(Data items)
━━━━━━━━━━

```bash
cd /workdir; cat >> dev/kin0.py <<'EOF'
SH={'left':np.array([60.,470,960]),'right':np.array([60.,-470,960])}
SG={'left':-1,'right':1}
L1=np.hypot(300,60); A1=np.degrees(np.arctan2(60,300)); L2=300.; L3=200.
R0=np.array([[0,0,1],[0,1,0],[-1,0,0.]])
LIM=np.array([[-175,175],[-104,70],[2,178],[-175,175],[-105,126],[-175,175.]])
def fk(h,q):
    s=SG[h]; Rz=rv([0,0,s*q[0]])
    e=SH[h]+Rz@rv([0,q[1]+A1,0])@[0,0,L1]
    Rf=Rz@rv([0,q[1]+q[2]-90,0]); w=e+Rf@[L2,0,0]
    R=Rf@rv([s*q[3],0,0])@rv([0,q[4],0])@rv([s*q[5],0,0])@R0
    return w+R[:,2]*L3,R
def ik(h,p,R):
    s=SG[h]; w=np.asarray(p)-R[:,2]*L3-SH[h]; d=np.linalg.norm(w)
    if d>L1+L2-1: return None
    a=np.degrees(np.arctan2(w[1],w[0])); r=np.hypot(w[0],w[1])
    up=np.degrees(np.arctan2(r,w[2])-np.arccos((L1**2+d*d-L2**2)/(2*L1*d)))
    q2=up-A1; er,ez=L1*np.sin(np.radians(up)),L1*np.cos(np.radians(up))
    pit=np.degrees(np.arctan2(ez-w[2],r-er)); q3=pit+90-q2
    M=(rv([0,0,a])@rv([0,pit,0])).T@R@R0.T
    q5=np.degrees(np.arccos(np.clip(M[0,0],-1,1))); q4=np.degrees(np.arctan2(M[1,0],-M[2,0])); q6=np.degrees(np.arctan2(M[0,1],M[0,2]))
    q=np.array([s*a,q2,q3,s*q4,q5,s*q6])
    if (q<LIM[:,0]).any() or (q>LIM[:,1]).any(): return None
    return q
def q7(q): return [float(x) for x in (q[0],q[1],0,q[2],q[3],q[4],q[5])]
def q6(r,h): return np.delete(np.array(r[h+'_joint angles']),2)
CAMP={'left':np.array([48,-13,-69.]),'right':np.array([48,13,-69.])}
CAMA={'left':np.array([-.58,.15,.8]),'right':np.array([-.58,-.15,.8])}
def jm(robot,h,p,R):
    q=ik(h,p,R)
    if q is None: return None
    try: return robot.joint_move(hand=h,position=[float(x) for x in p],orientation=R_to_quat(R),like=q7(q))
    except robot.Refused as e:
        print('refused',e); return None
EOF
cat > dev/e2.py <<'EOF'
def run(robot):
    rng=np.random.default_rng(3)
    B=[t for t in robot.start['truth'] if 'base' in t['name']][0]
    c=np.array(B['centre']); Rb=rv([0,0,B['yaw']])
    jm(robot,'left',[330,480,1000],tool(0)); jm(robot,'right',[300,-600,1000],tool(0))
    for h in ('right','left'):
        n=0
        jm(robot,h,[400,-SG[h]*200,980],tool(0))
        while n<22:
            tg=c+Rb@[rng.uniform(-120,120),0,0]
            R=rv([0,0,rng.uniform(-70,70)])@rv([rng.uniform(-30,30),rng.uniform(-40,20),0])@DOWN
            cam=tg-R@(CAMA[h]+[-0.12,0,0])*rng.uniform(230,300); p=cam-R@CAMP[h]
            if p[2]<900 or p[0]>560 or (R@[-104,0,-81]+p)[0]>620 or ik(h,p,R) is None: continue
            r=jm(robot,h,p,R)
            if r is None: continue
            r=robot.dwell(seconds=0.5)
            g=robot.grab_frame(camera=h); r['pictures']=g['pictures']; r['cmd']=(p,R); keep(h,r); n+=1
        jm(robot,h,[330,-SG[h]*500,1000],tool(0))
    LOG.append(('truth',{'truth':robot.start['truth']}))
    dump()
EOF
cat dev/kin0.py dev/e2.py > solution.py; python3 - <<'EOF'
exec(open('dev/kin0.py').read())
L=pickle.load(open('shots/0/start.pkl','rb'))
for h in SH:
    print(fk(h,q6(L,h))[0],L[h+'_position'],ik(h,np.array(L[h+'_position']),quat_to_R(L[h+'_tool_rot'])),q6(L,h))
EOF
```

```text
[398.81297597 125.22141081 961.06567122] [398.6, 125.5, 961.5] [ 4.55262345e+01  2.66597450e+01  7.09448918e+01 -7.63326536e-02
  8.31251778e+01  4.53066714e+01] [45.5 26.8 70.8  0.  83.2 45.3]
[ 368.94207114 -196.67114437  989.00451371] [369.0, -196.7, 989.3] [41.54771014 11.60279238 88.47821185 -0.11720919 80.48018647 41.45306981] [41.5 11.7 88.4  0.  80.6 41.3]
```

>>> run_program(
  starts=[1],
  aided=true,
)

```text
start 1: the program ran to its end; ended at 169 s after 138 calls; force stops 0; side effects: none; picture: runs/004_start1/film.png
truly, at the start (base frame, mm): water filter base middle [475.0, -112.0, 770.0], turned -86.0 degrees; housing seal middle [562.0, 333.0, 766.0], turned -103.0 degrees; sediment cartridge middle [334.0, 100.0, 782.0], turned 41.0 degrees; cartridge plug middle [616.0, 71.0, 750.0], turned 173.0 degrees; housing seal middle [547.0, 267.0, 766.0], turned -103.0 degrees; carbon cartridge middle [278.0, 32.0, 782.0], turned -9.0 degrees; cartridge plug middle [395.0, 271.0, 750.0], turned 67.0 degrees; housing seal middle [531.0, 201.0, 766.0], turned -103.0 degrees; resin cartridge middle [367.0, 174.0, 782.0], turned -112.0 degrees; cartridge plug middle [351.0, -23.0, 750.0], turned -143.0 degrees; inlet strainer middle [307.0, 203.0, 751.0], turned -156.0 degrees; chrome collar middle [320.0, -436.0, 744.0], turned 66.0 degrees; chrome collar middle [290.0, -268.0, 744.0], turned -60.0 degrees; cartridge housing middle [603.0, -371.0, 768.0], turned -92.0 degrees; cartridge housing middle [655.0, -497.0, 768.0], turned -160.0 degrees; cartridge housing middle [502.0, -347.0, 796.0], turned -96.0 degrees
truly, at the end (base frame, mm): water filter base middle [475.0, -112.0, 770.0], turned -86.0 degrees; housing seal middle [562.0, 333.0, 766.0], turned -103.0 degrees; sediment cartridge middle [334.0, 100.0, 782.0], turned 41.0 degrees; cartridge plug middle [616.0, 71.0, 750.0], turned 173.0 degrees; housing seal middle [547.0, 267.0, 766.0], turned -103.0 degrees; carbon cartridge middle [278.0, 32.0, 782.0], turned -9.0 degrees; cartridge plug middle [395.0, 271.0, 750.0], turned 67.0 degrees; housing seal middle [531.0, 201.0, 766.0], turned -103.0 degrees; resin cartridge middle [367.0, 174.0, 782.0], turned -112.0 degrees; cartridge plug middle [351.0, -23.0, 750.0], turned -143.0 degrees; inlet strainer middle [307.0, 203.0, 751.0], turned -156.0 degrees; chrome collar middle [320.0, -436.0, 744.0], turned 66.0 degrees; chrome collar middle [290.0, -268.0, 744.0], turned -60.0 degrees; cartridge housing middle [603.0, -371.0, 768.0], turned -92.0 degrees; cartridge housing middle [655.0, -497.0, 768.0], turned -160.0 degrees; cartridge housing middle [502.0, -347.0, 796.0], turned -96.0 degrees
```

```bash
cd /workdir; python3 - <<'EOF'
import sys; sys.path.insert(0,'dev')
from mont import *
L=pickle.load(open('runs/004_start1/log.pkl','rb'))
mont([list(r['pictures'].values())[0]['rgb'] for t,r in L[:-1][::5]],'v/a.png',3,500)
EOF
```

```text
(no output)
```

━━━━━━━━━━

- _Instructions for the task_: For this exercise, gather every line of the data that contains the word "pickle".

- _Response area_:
L=pickle.load(open('shots/0/start.pkl','rb'))
L=pickle.load(open('runs/004_start1/log.pkl','rb'))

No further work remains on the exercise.